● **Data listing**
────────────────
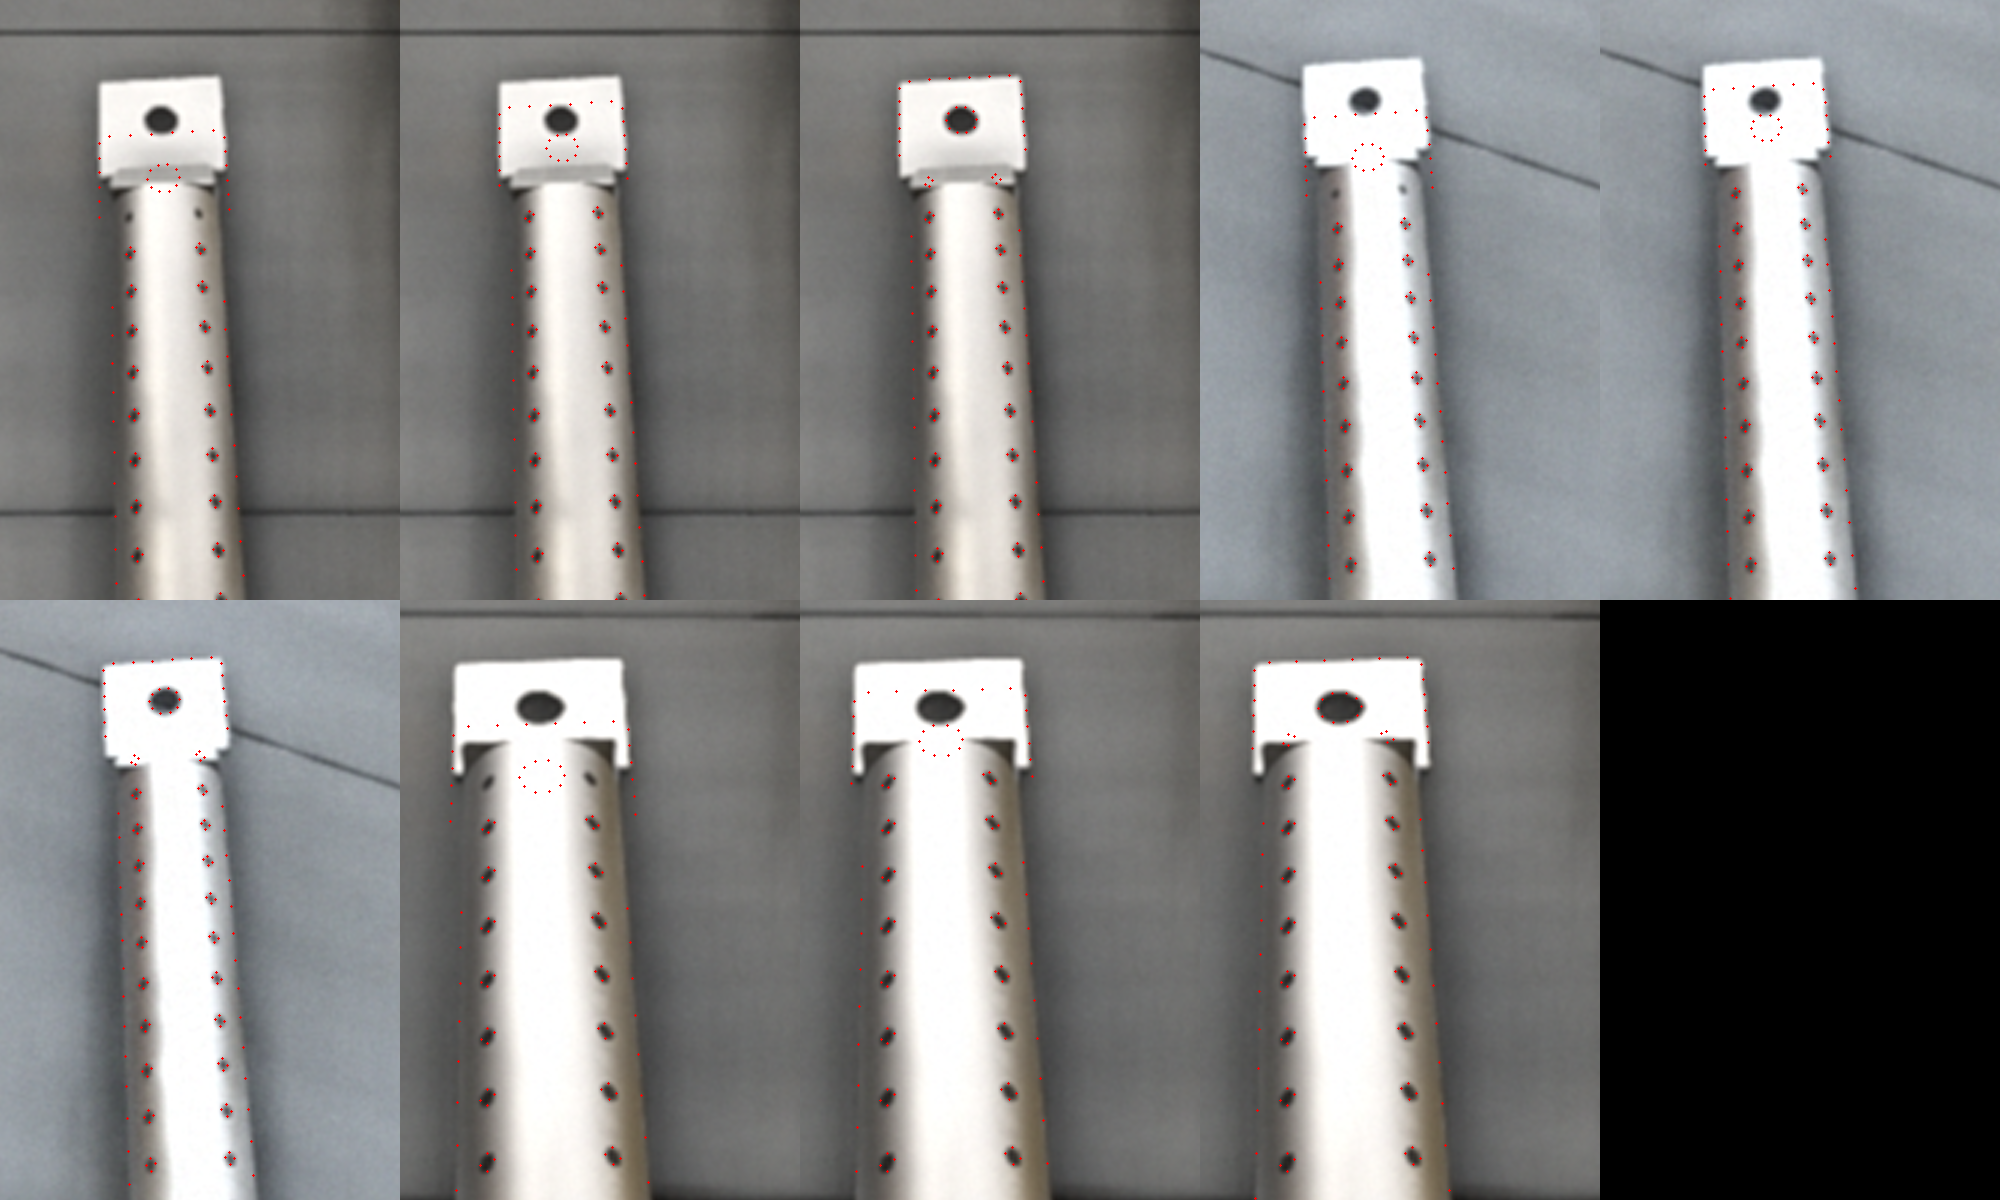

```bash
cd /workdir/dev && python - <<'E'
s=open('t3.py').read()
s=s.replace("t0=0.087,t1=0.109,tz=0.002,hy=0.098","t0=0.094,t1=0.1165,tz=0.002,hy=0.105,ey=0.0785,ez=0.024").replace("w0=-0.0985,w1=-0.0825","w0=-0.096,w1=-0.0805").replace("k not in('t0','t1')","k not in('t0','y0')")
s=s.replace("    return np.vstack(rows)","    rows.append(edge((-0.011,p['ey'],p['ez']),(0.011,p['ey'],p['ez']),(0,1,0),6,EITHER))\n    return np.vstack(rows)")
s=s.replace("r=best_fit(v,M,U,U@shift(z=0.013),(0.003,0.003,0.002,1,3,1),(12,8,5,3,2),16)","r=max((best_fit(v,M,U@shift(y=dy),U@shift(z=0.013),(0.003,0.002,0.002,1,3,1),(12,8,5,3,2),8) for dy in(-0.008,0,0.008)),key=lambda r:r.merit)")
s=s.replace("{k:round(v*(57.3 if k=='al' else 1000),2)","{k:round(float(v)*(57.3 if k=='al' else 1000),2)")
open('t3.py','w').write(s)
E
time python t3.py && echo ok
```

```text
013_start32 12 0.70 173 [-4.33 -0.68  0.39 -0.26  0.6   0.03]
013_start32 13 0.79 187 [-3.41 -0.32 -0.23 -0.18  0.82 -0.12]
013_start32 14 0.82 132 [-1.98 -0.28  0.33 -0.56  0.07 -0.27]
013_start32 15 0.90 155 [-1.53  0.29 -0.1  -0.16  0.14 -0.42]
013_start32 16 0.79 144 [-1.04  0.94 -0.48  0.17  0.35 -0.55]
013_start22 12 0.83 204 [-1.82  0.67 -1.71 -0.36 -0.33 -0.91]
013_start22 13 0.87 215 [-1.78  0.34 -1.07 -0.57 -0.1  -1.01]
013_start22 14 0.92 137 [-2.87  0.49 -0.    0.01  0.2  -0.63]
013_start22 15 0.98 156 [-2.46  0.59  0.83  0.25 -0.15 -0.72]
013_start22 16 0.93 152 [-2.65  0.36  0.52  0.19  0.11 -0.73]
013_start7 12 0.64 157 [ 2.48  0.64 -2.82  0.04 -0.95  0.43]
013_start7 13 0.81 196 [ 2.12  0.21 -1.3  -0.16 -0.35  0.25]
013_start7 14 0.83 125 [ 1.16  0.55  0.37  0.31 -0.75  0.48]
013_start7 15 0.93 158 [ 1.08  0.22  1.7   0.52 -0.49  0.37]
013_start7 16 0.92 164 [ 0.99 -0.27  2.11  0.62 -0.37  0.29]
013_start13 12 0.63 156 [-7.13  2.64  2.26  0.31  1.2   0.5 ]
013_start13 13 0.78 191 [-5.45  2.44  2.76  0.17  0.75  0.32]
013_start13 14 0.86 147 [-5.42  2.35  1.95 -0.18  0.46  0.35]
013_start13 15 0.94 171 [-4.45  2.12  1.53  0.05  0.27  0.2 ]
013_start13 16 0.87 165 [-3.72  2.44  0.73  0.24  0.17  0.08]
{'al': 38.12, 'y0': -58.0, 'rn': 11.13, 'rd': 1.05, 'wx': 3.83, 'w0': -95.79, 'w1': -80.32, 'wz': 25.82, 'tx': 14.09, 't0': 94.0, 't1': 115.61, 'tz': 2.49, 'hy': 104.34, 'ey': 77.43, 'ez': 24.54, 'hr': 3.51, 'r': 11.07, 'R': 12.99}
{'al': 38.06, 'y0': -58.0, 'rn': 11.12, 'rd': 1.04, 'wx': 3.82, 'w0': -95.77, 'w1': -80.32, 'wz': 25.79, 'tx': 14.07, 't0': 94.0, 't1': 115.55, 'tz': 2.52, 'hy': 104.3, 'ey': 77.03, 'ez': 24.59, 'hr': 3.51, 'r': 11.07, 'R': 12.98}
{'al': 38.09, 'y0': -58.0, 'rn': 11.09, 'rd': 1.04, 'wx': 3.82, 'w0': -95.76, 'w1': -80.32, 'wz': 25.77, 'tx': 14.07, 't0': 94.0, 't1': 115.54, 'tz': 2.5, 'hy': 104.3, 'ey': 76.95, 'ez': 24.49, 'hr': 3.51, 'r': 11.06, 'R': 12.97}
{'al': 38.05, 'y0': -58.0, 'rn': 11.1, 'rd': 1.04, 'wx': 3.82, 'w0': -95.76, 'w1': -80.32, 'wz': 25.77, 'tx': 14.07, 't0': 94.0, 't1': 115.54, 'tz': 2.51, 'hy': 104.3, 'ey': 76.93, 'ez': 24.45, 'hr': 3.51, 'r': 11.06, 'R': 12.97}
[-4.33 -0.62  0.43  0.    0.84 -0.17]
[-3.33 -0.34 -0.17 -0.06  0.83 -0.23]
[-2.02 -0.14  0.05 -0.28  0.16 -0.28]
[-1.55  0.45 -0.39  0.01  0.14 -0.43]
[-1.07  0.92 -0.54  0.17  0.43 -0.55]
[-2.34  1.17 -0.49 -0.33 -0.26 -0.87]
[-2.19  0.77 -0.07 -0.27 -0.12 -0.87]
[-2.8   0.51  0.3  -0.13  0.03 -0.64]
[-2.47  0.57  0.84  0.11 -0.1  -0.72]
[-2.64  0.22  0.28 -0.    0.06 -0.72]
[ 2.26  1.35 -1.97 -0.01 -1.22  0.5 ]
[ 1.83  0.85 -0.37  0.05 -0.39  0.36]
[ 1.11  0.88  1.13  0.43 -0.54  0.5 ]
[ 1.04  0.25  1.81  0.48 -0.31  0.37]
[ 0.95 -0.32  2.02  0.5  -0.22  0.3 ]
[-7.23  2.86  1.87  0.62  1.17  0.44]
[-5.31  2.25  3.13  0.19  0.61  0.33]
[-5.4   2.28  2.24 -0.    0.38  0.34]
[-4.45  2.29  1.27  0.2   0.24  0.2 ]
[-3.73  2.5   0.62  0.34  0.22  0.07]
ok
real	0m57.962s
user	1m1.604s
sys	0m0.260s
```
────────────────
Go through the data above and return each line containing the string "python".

cd /workdir/dev && python - <<'E'
time python t3.py && echo ok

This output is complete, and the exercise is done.